Lots of fixes. Some things dropped for various reasons.  A decent
amount of rework against the high-level writeback code.


Since 2.5.50-mm1:

-fbcon-timer-fix.patch
-hugepage-fixes.patch
-ext3-oldalloc.patch
-simplified-vm-throttling.patch
-page-reclaim-motion.patch
-handle-fail-writepage.patch
-activate-unreleaseable-pages.patch
-ipc_barriers.patch
-signal-speedup.patch
-pf_memdie.patch
-suppress-write-error-warnings.patch
-truncate-speedup.patch
-spill-lru-lists.patch
-readdir-speedup.patch       (Linus fixed all the bugs in it)

 Merged

-epoll-bits-0.57.patch
+epoll.patch

 Davide's latest

-aio-dio-really-submit.patch
-aio-dio-deferred-dirtying.patch
-dio-counting.patch

 Folded into other patches.

-reiserfs-readpages.patch

 Dropped - it was causing fsx-linux failures.

+cputimes_stat.patch

 Put the per-cpu times back into /proc/pid/stat, CONFIGurably

-poll-1-wqalloc.patch
-poll-2-selectalloc.patch
-poll-3-alloc.patch
-poll-4-fast-select.patch
-poll-5-fast-poll.patch
-poll-6-merge.patch

 Dropped.  Increased stack utilisation was a concern, and the performance
 benefits are patchy.  Manfred is taking another look at it.

+deadsched-fix.patch

 Deadline scheduler fix

+shpte-nonlinear.patch

 Fix shared pagetables for nonlinear mappings

+pmd-allocation-fix.patch

 Always allocate PMD's out to the top of the virtual address space.

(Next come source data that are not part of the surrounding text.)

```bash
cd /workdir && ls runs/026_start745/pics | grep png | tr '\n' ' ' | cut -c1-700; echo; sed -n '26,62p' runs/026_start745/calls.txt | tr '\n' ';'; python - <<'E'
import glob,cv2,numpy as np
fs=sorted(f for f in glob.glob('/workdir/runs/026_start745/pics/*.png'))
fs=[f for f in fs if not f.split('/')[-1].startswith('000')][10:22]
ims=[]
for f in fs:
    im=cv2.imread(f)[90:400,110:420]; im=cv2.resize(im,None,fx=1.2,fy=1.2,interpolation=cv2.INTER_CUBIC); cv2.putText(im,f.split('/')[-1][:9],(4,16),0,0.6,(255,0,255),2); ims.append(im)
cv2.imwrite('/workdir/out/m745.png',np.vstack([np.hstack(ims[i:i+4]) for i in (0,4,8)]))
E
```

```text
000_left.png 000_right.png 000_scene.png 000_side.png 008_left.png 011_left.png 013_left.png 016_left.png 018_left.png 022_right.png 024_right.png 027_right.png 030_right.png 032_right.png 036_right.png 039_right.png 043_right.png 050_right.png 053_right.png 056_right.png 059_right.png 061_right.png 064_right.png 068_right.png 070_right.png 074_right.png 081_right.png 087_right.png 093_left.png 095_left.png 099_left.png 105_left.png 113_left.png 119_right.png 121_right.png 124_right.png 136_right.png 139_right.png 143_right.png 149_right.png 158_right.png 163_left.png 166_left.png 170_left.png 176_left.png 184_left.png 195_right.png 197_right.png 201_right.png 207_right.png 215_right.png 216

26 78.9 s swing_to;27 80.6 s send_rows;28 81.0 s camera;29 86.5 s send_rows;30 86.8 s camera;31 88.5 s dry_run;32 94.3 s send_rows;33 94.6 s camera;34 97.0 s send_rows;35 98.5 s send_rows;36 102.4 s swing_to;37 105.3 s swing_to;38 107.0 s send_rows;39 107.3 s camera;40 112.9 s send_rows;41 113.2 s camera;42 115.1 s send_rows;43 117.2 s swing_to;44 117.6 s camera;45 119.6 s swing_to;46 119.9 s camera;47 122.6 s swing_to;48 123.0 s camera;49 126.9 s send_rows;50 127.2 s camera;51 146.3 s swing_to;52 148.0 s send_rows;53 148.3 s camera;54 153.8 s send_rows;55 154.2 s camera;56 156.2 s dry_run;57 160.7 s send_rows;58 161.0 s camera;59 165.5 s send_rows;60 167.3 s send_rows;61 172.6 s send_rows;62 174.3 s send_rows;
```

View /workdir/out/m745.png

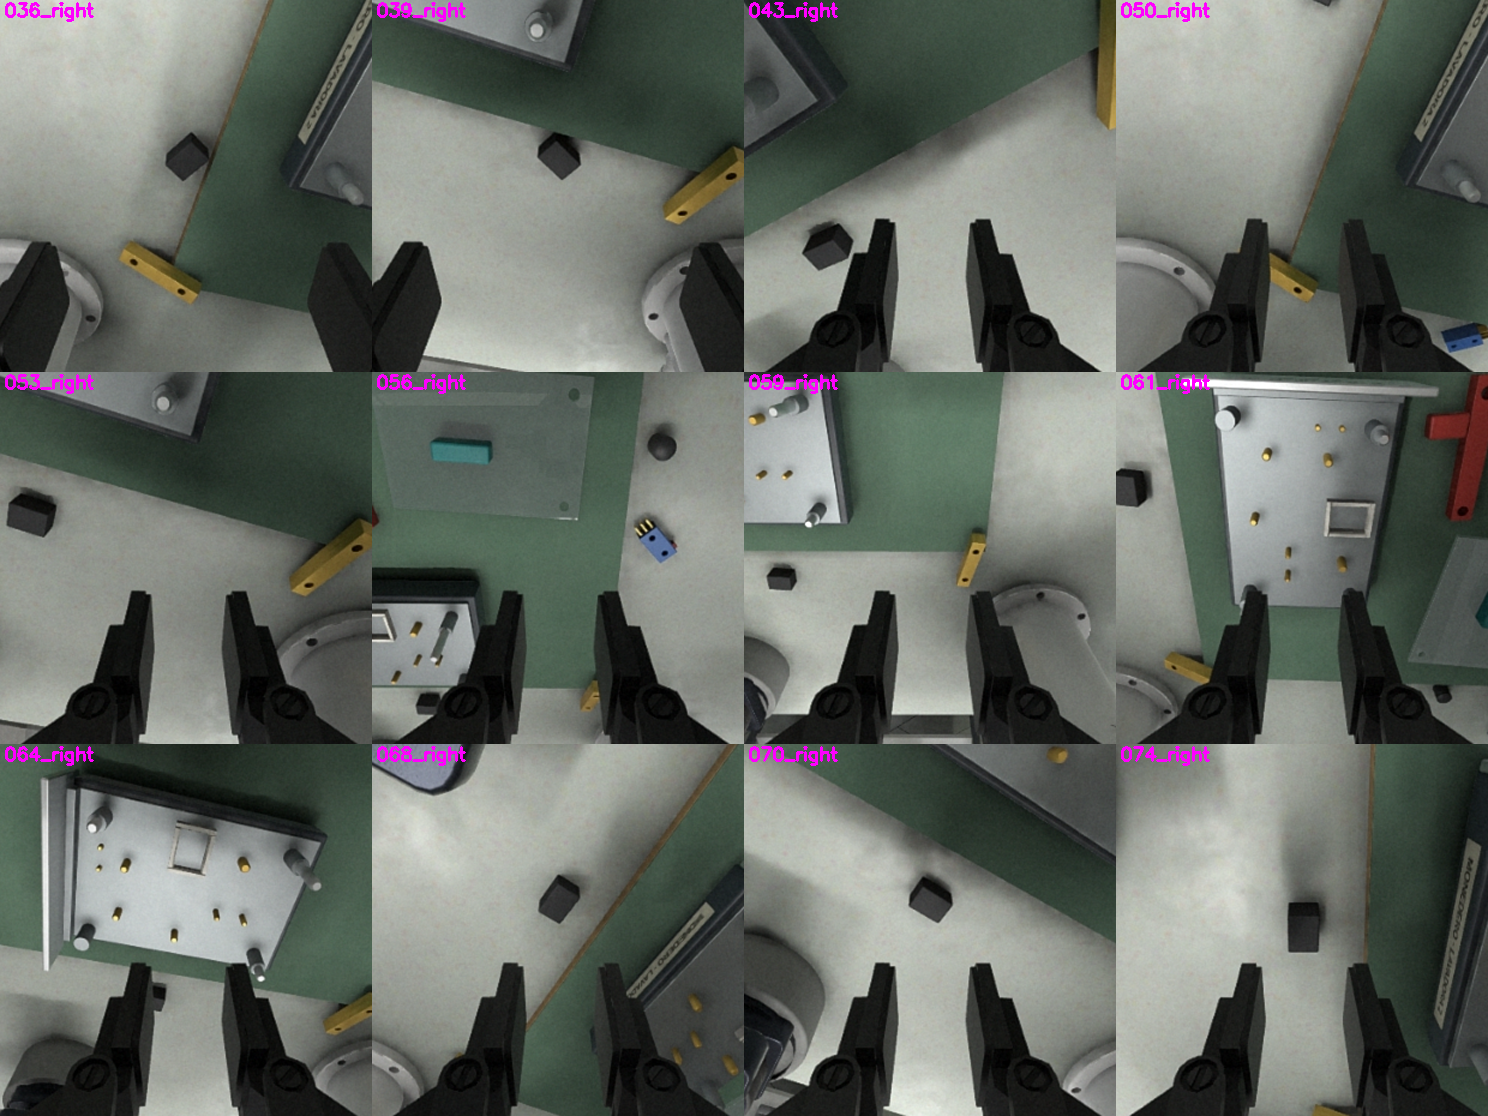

-dcache_rcu-2-2.5.48.patch
-dcache_rcu-3-2.5.48.patch

 Dropped.  Other changes broke it, and Dipankar is redoing a few things
 anyway.

+filldir-checks.patch

 Some copy_*_user checks.

+vmstats-fixes.patch

 Small vm stats fix and enhancement.

+hugetlb-fixes.patch

 Fixes from Rohit.

+writeback-interaction-fix.patch

 I had a few oddities and bogons in the fs/fs-writeback.c code.  This
 patch is a fair-sized revamp, cleanup and general sort-things-out in
 there.  It works better.

+scalable-zone-protection.patch

 Allow runtime tuning of the lower-zone protection ratio.  Needs work.

+page-wait-table-min-size.patch

 Don't allow a one-slot hashed wait table for wait_on_page()

+ext3-transaction-reserved-blocks.patch

 Fix an ext3 assertion failure which is triggerable with corrupt disk
 contents.

+remove-PF_SYNC.patch

 remove the current->flags:PF_SYNC abomination.  Adds a `sync' arg to
 all writepage implementations to tell them whether they are being
 called for memory cleansing or for data integrity.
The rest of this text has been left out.